会社名や組織名・役職・内容につきましては、取材当時のものです。

企業家倶楽部アーカイブ

東京五輪は日本流英語で

(企業家倶楽部2016年4月号掲載)

「アイ・アム・ハッピイ(えーと)アイ・フォーカス・マイ・アプローチ(えーと)・・・」。女子スキージャンプW杯で高梨沙羅さんが「助走に集中した」と英語インタビューに答えたときの言い方である。

 女子では世界一の高梨さんだから、優勝したら当然英語で記者に聞かれる。それでもジャンプと同様、堂々と答える。英語の間に「えーと」と日本語を挟むのが高梨流だ。笑ってもいいが、私は笑わない。相手がわかろうがわかるまいが「えーと」と間を取るのが何とも愛嬌があり、ユニークだ。

 こういう「英語+日本語」の言い方がはやるといいなと思う。日本人一般の英語力を伸ばすには〝日本流英語〞を普及させることだ。シンガポール英語も中国語なまりのシングリッシュと言うではないか。立派な英語はいらない。意思疎通ができればそれでいい。「英語が完璧に伝わるかどうかより、相手から尊敬されることの方が大事」という趣旨のことを作家の塩野七生さんが言っていた。

 その通りだと思う。かつてソニーの故盛田昭夫元会長がアメリカに乗り込んで、日本語発音の英語でソニーのPRをした。朴訥なしゃべり方でも彼の熱心なプレゼンが相手の胸を打ったという。

 2020年東京五輪が決まり、競技場建設やら通訳養成やら、ハード、ソフトの準備が始まった。15年に外国からの訪日客は1973万人と政府目標の2000万人に迫った。次なる目標は3000万人という。

 日本は先進国になったが、それでも経済規模の上では中国の後塵を拝している。2度目の東京五輪開催は世界で薄れつつある日本の存在感をもう一度高めるチャンスである。

 五輪準備のひとつが英語対応だろう。東京都やJOC(日本オリンピック委員会)は日英通訳の確保・養成を急いでいる。都内の語学系大学には問い合わせが寄せられているが、とりわけ地震や津波など緊急事態が発生した時に外国人にどうやって知らせ、避難させるか。そのための「特殊通訳」も用意しようとしている。

 そうしたプロの通訳は何とかなるにしても、日本人一般に巣くう「英語の壁」を取り払う必要がある。

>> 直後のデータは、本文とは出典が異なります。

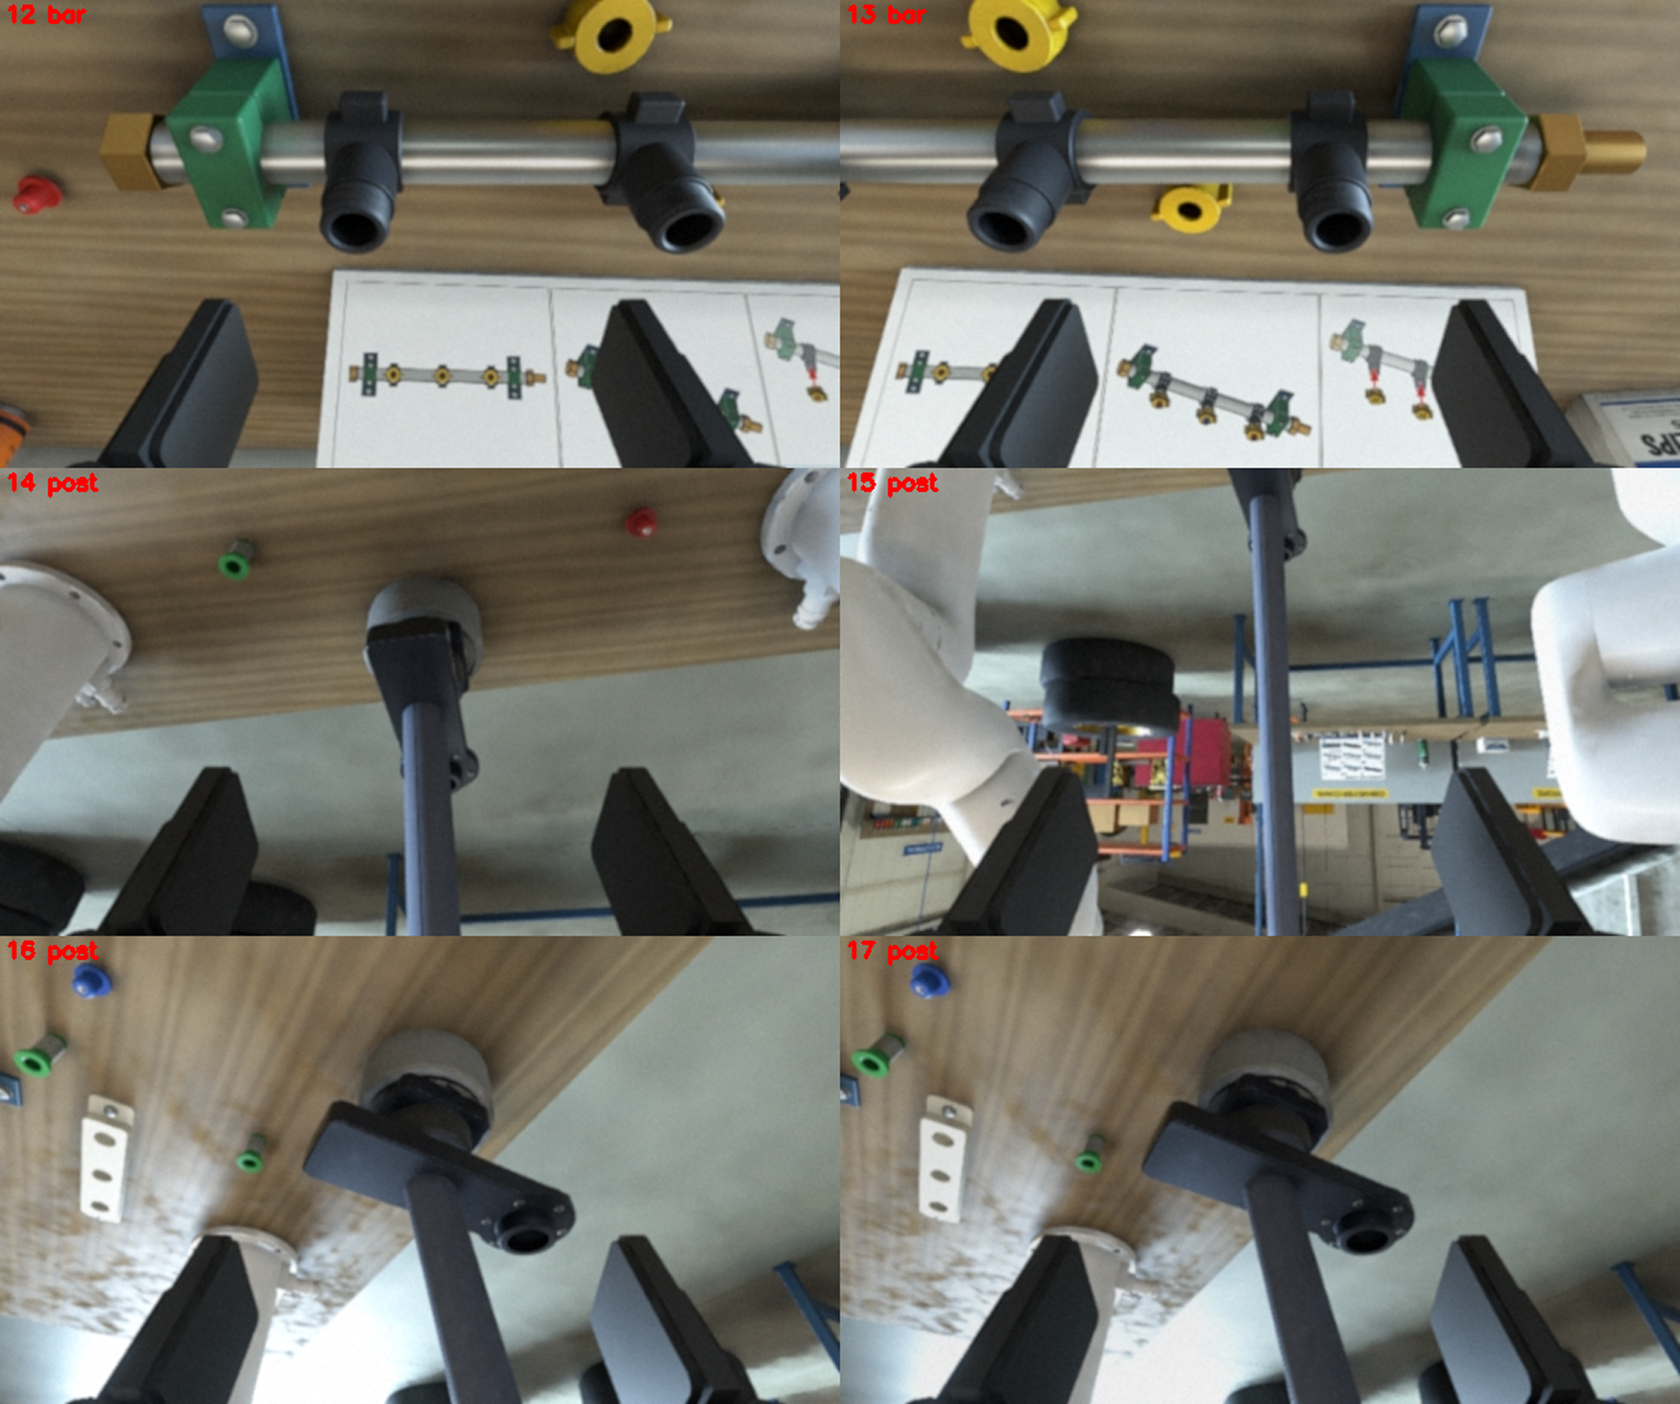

 気になるのは日本語をローマ字にして「英語に対応した」とする滑稽なケース。典型例が「KOBAN」である。東京五輪の期間中は外国人旅行者が交番に駆け込むだろうとみて、看板を書き換えたようだ。しかし「POLICE」ならいいが、意味不明の「KOBAN」に寄って来る人がいるだろうか。ローマ字の道路標識も外国人にはわかりにくい。

 JRが始めた英語まがいの「ホームドア」もいただけない。私は「家のドア」を連想したが、駅のプラットホームから線路に落ちるのを防ぐ「柵」のことだ。JR東京や東京メトロの駅でおなじみだが、西武鉄道が「ホーム柵」と呼び始め、関西では「安全柵」と呼ぶところも出てきた。

 五輪には世界から自国語しかわからない選手もたくさん集まってくる。だから英語以外の多言語の通訳も必要となる。東京都に資金的余裕があるなら、スペイン語、ロシア語、ドイツ語、フランス語あたりの通訳も増やすべきだろう。

 東京駅で地図や路線図を見ながら、迷っている外国人夫婦がいる。日本人はほとんど声をかけずに急ぎ足で通り過ぎていく。かんたんな中学英語で、どうしましたか?くらいは聞いてもいいと思う。これで「おもてなし」の国民と言えるのか、と疑問に思うこともある。

 滝川クリステルの言う「おもてなし」は礼儀作法や丁寧な接客といった直接の応対に加え、相手への思いやりも含まれる。加えて日本の地方へ行けば美しい景色があり、和食の繊細さ、うまさも味わえる。それは誰もが認める日本の良さだ。でも「口先だけのおもてなし」にならないように「ウエルカム!」の一語を発したい。

Profile 和田昌親(わだ・まさみ)

東京外国語大学卒、日本経済新聞社入社、サンパウロ、ニューヨーク駐在など国際報道を主に担当、常務取締役を務める。